The two sat in silence for another few minutes. Suddenly Malcolm grinned broadly. "You know what we need for this job, C?"
Cutter looked at him, his pale eyes empty.
"That's right," said Malcolm. "We gonna need extreme white trash, stupid enough not to know about the Death Mosque bounty, but still be willin' to go in there to kill Mr. Kurtz for next to nothing."
Cutter nodded.
"Correct," agreed Malcolm. "We know where Mr. Kurtz live. All we need to do now is bring in the Alabama Beagle Boys." Malcolm laughed heartily.
Cutter breathed through his mouth and turned to look at the old icehouse through the rain.
CHAPTER 19
"Nice couch," said Kurtz as Arlene came down the back steps and into their basement office. He was half-asleep, sprawled on the sprang, faded floral sofa. "Is it from your house?"
"Nice of you to drop by and notice," said Arlene, hanging her coat on a spike driven into the wall. "Of course it's from the house. Alan slept through many an NFL game on it. I had Will and Bobby help me haul it down here. What is this on my desk?"
"A video monitor," said Kurtz.
"A TV?"
"Go ahead, turn it on."
Arlene flicked it on and looked at the picture for a minute. It was fuzzy and in black and white and cycled through four scenes: counter, stacks, booms, and hallway. "That's it? I get to watch the perverts in the porn shop upstairs?"
"That's it," agreed Kurtz. "The owners revamped the closed-circuit surveillance system upstairs, and I got Jimmy to run a line down here and sell us one of the old monitors."
"Sell it to us?" Arlene tapped the mouse to bring her computer screen to life. "How much did it cost?"
"Fifty bucks, wiring thrown in free. I told him I'd pay when I got the money this month… or next… or whenever."
"Just so I can watch the dirty old men buying their dirty old magazines and videos."
"You're welcome," said Kurtz. He swung himself off the sprung couch and walked over to his own desk at the rear of the long room. His desk was empty, except for some files and memos left there by Arlene.
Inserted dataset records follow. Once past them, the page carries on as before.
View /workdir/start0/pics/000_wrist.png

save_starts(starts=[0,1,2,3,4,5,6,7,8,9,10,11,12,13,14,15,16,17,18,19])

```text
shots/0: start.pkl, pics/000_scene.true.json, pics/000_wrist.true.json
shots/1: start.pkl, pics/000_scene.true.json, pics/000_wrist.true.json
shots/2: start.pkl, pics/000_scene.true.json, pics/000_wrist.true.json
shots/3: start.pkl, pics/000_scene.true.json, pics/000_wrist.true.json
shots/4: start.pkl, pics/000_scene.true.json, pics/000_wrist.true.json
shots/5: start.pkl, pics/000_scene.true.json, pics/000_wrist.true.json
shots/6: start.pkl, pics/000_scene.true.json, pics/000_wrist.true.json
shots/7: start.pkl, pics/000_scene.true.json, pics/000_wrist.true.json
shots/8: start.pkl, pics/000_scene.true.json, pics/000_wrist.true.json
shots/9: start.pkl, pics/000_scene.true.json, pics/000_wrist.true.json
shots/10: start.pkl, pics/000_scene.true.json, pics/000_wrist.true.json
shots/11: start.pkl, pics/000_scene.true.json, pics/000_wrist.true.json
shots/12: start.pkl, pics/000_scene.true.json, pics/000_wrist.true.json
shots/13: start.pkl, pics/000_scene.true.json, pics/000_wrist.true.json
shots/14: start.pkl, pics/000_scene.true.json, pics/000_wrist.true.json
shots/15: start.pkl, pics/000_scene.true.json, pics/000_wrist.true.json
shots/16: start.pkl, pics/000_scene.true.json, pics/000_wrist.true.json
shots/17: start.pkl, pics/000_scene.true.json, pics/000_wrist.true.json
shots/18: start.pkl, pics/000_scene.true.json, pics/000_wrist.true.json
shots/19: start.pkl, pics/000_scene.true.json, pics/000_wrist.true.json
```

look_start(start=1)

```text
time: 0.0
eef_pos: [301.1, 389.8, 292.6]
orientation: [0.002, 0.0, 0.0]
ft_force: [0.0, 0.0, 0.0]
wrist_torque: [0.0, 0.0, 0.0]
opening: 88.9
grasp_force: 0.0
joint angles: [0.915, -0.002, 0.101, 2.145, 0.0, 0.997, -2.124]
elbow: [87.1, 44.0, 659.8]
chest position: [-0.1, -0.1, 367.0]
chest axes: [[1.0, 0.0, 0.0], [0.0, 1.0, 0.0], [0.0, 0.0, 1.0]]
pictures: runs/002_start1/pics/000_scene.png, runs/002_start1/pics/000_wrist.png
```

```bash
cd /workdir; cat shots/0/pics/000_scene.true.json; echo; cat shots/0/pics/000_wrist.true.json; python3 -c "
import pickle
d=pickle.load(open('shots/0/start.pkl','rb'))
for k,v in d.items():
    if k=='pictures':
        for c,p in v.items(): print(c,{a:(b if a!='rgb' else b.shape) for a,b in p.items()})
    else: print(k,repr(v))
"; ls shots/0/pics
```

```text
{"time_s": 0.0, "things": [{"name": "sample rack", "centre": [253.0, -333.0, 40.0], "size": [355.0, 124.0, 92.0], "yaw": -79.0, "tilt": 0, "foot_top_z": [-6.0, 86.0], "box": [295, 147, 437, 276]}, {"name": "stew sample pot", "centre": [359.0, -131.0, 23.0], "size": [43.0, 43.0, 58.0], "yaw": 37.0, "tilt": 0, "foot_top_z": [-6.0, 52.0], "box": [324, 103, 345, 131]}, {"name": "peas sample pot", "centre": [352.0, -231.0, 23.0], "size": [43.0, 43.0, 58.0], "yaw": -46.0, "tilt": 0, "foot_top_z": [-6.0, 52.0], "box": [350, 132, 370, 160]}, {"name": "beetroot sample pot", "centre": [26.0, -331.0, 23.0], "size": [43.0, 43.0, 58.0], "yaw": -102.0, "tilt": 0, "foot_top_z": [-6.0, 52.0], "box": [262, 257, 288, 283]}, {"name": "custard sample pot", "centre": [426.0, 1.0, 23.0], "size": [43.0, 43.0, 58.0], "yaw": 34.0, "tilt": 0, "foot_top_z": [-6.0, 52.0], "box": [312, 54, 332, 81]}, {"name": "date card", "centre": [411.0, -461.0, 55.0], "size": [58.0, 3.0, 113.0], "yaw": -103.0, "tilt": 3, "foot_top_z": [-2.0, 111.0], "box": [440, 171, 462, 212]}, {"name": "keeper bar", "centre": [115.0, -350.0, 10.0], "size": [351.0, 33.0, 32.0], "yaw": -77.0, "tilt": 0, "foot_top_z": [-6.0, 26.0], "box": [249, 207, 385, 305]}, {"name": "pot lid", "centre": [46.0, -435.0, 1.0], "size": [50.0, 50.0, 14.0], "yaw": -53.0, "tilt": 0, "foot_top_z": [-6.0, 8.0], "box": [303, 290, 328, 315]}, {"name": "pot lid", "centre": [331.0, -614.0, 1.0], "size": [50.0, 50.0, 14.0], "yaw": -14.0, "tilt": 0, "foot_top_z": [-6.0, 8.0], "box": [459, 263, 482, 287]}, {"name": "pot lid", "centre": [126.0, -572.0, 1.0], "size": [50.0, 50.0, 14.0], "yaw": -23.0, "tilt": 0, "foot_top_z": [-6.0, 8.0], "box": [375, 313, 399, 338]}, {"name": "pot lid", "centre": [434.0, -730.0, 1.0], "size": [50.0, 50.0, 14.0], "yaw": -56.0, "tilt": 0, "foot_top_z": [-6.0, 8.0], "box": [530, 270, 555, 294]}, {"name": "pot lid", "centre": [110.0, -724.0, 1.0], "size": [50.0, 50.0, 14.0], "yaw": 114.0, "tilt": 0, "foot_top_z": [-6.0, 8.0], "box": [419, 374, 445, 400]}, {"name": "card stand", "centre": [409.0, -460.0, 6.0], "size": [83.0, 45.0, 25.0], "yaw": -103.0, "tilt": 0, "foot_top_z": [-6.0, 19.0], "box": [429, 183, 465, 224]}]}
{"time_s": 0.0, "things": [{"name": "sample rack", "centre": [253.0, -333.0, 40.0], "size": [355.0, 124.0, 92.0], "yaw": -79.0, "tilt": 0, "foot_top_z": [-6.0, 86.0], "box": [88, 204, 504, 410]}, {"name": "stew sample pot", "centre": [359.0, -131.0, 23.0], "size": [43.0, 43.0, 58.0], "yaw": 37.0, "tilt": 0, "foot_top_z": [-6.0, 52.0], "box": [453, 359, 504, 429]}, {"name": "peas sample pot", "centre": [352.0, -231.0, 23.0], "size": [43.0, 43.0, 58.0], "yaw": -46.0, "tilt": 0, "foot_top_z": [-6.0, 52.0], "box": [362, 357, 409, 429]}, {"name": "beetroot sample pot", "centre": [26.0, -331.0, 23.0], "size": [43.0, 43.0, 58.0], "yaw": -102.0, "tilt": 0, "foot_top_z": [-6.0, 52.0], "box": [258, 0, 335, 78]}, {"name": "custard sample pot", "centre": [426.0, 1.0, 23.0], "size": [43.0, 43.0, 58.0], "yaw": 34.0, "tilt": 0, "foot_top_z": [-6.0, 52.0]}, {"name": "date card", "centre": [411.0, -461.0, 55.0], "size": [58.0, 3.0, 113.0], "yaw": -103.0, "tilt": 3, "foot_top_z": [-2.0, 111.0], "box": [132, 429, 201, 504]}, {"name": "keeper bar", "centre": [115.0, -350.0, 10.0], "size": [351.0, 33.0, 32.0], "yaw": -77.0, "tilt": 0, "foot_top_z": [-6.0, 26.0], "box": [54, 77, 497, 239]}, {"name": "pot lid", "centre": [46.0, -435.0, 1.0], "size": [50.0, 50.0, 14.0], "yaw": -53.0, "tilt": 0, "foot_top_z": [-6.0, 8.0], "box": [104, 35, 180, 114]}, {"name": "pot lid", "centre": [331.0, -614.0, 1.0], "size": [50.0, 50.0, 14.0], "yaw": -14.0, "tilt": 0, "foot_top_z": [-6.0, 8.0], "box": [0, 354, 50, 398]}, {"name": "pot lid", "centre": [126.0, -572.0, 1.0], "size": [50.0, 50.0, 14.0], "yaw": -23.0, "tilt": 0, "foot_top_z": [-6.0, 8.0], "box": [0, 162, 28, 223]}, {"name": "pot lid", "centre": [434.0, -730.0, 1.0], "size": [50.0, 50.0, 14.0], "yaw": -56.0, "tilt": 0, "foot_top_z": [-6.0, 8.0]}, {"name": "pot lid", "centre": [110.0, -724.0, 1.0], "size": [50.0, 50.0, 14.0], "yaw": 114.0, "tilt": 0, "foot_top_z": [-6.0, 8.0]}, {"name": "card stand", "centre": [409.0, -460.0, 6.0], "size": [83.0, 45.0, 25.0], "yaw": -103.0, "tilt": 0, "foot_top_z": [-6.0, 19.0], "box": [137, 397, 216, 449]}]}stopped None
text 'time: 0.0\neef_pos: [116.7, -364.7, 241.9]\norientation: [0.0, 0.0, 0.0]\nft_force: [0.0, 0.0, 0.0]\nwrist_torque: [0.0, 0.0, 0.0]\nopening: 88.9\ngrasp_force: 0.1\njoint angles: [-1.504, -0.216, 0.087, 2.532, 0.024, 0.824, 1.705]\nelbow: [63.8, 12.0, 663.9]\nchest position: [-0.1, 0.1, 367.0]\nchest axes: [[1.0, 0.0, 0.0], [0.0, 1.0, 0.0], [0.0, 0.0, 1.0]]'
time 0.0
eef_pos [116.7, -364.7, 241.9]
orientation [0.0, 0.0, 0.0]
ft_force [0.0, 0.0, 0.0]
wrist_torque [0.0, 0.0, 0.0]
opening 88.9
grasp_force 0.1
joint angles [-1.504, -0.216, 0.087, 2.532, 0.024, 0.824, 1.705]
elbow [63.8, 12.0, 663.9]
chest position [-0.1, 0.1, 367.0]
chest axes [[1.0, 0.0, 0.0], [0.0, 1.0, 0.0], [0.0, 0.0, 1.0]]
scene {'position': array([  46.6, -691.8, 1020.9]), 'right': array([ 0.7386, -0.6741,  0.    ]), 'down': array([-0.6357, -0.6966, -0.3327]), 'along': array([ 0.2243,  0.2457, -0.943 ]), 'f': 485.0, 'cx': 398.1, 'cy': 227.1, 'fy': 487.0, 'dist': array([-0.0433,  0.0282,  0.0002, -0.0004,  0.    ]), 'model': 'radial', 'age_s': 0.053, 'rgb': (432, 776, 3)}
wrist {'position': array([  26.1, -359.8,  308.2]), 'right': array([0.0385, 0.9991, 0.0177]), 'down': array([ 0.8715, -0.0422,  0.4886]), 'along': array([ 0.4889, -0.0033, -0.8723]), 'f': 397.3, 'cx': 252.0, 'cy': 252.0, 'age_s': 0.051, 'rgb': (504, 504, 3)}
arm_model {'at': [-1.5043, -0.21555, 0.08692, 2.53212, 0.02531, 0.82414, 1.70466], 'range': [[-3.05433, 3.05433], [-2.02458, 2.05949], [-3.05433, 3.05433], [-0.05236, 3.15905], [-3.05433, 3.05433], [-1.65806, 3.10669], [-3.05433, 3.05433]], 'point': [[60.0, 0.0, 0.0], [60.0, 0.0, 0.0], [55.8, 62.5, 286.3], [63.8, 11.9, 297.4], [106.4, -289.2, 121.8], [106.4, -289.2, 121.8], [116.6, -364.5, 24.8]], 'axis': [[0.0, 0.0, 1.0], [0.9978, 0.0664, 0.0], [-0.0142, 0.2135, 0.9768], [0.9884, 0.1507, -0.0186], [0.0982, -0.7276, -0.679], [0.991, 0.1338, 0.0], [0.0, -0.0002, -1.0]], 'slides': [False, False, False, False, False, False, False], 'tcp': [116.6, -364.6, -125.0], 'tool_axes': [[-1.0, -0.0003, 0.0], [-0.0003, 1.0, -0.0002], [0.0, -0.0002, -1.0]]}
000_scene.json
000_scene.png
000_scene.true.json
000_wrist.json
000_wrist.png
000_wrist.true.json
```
"Do you really think we need the video security?" she asked. "Both doors stay locked and we're not exactly advertising that we're here."
Kurtz shrugged. "The outer door's pretty well jimmy-proof," he said. "But the door from the porn shop is just a door. And I seem to have a few people hunting for me." He poured coffee for both of them, even though Arlene had just come in from her lunch break, carried the mugs over, and sat on the edge of her desk. He gave her Pruno's description of Malcolm Kibunte, Cutter, and Doo-Rag, then remembered Sammy Levine's brother Manny and described him as well.
"You made an enemy out of Danny DeVito?" said Arlene.
"Sounds like it," said Kurtz. "Anyway, if you see anyone on the monitor who looks like any of these four guys upstairs, you leave by one of the other doors."
"Those descriptions apply to about half of the losers who patronize the shop upstairs," said Arlene.
"All right," said Kurtz. "Amend it to—if you see anyone trying to bust through the front door up there, you head out the back. If any of them look like one of the guys I described, move even faster."